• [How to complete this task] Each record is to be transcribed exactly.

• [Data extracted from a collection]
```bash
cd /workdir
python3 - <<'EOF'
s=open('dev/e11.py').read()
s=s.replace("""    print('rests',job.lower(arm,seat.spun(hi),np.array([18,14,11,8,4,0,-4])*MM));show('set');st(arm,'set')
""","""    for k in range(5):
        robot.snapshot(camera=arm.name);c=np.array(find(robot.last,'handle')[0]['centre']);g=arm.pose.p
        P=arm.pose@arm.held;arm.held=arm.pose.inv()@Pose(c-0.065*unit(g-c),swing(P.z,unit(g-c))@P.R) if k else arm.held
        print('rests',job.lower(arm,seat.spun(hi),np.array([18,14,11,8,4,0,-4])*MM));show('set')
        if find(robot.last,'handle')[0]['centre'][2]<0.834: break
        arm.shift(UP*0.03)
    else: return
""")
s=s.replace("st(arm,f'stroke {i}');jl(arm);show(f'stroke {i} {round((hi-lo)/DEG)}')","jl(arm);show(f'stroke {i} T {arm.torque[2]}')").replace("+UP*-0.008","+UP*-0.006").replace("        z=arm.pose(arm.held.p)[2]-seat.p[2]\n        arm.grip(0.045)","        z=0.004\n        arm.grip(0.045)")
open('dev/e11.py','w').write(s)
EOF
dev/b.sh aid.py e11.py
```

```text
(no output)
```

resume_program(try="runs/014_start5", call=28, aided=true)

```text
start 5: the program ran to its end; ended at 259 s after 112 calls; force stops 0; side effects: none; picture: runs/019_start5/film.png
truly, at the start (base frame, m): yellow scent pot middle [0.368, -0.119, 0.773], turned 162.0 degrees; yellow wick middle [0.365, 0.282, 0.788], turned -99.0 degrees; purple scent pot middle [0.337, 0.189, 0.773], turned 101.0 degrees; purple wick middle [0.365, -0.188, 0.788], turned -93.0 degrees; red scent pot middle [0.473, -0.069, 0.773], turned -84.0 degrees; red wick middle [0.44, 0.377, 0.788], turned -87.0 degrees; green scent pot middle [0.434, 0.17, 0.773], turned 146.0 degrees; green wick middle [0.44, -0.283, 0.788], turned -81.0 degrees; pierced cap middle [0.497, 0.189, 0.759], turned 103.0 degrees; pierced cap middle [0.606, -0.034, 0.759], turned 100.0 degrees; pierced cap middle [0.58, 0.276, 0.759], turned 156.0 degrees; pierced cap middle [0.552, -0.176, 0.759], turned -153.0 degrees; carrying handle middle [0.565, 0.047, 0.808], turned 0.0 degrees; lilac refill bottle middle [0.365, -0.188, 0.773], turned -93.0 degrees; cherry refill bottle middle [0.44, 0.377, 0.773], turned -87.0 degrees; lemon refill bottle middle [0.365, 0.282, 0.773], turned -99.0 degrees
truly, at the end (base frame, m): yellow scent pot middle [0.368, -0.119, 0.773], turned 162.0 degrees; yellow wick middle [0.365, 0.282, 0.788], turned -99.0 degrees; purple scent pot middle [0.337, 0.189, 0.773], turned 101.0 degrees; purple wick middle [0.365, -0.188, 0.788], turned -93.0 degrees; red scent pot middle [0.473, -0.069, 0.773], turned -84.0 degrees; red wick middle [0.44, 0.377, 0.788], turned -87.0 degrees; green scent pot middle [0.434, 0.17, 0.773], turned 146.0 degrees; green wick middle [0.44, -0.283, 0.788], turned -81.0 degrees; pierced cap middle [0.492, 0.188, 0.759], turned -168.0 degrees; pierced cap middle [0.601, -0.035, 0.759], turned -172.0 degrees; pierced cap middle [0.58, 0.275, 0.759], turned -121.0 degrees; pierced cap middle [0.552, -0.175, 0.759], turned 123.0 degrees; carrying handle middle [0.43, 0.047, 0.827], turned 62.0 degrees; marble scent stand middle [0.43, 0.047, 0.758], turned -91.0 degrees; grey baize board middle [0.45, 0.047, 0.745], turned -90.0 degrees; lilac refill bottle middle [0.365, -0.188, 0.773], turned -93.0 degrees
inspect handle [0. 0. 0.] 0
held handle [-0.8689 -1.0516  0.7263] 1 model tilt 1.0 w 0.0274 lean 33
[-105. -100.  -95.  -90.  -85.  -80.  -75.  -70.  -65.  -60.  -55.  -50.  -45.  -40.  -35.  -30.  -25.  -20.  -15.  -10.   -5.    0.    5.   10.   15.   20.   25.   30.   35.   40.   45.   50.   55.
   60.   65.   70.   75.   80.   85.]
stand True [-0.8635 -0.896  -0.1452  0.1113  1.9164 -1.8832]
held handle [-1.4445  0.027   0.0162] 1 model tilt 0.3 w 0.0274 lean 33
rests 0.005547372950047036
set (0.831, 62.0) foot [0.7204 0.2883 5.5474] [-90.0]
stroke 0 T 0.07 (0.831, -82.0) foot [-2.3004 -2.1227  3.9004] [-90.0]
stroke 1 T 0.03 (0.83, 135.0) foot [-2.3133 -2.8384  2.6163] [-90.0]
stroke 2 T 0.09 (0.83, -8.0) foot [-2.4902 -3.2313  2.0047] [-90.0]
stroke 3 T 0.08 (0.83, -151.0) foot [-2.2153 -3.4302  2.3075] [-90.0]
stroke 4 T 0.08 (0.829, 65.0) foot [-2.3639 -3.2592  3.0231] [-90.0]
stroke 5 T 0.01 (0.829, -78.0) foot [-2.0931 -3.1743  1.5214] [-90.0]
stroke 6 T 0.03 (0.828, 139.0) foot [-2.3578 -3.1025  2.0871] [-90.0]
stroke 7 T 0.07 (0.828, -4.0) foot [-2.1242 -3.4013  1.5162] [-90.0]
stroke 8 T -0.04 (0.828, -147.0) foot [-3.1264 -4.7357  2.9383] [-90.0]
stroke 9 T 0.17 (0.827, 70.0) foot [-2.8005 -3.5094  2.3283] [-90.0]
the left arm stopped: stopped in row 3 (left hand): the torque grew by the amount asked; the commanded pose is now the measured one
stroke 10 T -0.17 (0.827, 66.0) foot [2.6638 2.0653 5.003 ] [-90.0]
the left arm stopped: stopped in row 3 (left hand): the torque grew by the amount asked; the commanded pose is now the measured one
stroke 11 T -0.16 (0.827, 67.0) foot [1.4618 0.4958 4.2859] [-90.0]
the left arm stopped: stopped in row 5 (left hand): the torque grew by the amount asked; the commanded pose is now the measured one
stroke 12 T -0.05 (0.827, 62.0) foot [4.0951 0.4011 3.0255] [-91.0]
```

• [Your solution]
```bash
cd /workdir
python3 - <<'EOF'
s=open('dev/e11.py').read()
s=s.replace("""    print('rests',job.lower(arm,seat.spun(hi),np.array([18,14,11,8,4,0,-4])*MM));show('set');st(arm,'set')
""","""    for k in range(5):
        robot.snapshot(camera=arm.name);c=np.array(find(robot.last,'handle')[0]['centre']);g=arm.pose.p
        P=arm.pose@arm.held;arm.held=arm.pose.inv()@Pose(c-0.065*unit(g-c),swing(P.z,unit(g-c))@P.R) if k else arm.held
        print('rests',job.lower(arm,seat.spun(hi),np.array([18,14,11,8,4,0,-4])*MM));show('set')
        if find(robot.last,'handle')[0]['centre'][2]<0.834: break
        arm.shift(UP*0.03)
    else: return
""")
s=s.replace("st(arm,f'stroke {i}');jl(arm);show(f'stroke {i} {round((hi-lo)/DEG)}')","jl(arm);show(f'stroke {i} T {arm.torque[2]}')").replace("+UP*-0.008","+UP*-0.006").replace("        z=arm.pose(arm.held.p)[2]-seat.p[2]\n        arm.grip(0.045)","        z=0.004\n        arm.grip(0.045)")
open('dev/e11.py','w').write(s)
EOF
dev/b.sh aid.py e11.py
```

```text
(no output)
```

resume_program(try="runs/014_start5", call=28, aided=true)

```text
start 5: the program ran to its end; ended at 259 s after 112 calls; force stops 0; side effects: none; picture: runs/019_start5/film.png
truly, at the start (base frame, m): yellow scent pot middle [0.368, -0.119, 0.773], turned 162.0 degrees; yellow wick middle [0.365, 0.282, 0.788], turned -99.0 degrees; purple scent pot middle [0.337, 0.189, 0.773], turned 101.0 degrees; purple wick middle [0.365, -0.188, 0.788], turned -93.0 degrees; red scent pot middle [0.473, -0.069, 0.773], turned -84.0 degrees; red wick middle [0.44, 0.377, 0.788], turned -87.0 degrees; green scent pot middle [0.434, 0.17, 0.773], turned 146.0 degrees; green wick middle [0.44, -0.283, 0.788], turned -81.0 degrees; pierced cap middle [0.497, 0.189, 0.759], turned 103.0 degrees; pierced cap middle [0.606, -0.034, 0.759], turned 100.0 degrees; pierced cap middle [0.58, 0.276, 0.759], turned 156.0 degrees; pierced cap middle [0.552, -0.176, 0.759], turned -153.0 degrees; carrying handle middle [0.565, 0.047, 0.808], turned 0.0 degrees; lilac refill bottle middle [0.365, -0.188, 0.773], turned -93.0 degrees; cherry refill bottle middle [0.44, 0.377, 0.773], turned -87.0 degrees; lemon refill bottle middle [0.365, 0.282, 0.773], turned -99.0 degrees
truly, at the end (base frame, m): yellow scent pot middle [0.368, -0.119, 0.773], turned 162.0 degrees; yellow wick middle [0.365, 0.282, 0.788], turned -99.0 degrees; purple scent pot middle [0.337, 0.189, 0.773], turned 101.0 degrees; purple wick middle [0.365, -0.188, 0.788], turned -93.0 degrees; red scent pot middle [0.473, -0.069, 0.773], turned -84.0 degrees; red wick middle [0.44, 0.377, 0.788], turned -87.0 degrees; green scent pot middle [0.434, 0.17, 0.773], turned 146.0 degrees; green wick middle [0.44, -0.283, 0.788], turned -81.0 degrees; pierced cap middle [0.492, 0.188, 0.759], turned -168.0 degrees; pierced cap middle [0.601, -0.035, 0.759], turned -172.0 degrees; pierced cap middle [0.58, 0.275, 0.759], turned -121.0 degrees; pierced cap middle [0.552, -0.175, 0.759], turned 123.0 degrees; carrying handle middle [0.43, 0.047, 0.827], turned 62.0 degrees; marble scent stand middle [0.43, 0.047, 0.758], turned -91.0 degrees; grey baize board middle [0.45, 0.047, 0.745], turned -90.0 degrees; lilac refill bottle middle [0.365, -0.188, 0.773], turned -93.0 degrees
inspect handle [0. 0. 0.] 0
held handle [-0.8689 -1.0516  0.7263] 1 model tilt 1.0 w 0.0274 lean 33
[-105. -100.  -95.  -90.  -85.  -80.  -75.  -70.  -65.  -60.  -55.  -50.  -45.  -40.  -35.  -30.  -25.  -20.  -15.  -10.   -5.    0.    5.   10.   15.   20.   25.   30.   35.   40.   45.   50.   55.
   60.   65.   70.   75.   80.   85.]
stand True [-0.8635 -0.896  -0.1452  0.1113  1.9164 -1.8832]
held handle [-1.4445  0.027   0.0162] 1 model tilt 0.3 w 0.0274 lean 33
rests 0.005547372950047036
set (0.831, 62.0) foot [0.7204 0.2883 5.5474] [-90.0]
stroke 0 T 0.07 (0.831, -82.0) foot [-2.3004 -2.1227  3.9004] [-90.0]
stroke 1 T 0.03 (0.83, 135.0) foot [-2.3133 -2.8384  2.6163] [-90.0]
stroke 2 T 0.09 (0.83, -8.0) foot [-2.4902 -3.2313  2.0047] [-90.0]
stroke 3 T 0.08 (0.83, -151.0) foot [-2.2153 -3.4302  2.3075] [-90.0]
stroke 4 T 0.08 (0.829, 65.0) foot [-2.3639 -3.2592  3.0231] [-90.0]
stroke 5 T 0.01 (0.829, -78.0) foot [-2.0931 -3.1743  1.5214] [-90.0]
stroke 6 T 0.03 (0.828, 139.0) foot [-2.3578 -3.1025  2.0871] [-90.0]
stroke 7 T 0.07 (0.828, -4.0) foot [-2.1242 -3.4013  1.5162] [-90.0]
stroke 8 T -0.04 (0.828, -147.0) foot [-3.1264 -4.7357  2.9383] [-90.0]
stroke 9 T 0.17 (0.827, 70.0) foot [-2.8005 -3.5094  2.3283] [-90.0]
the left arm stopped: stopped in row 3 (left hand): the torque grew by the amount asked; the commanded pose is now the measured one
stroke 10 T -0.17 (0.827, 66.0) foot [2.6638 2.0653 5.003 ] [-90.0]
the left arm stopped: stopped in row 3 (left hand): the torque grew by the amount asked; the commanded pose is now the measured one
stroke 11 T -0.16 (0.827, 67.0) foot [1.4618 0.4958 4.2859] [-90.0]
the left arm stopped: stopped in row 5 (left hand): the torque grew by the amount asked; the commanded pose is now the measured one
stroke 12 T -0.05 (0.827, 62.0) foot [4.0951 0.4011 3.0255] [-91.0]
```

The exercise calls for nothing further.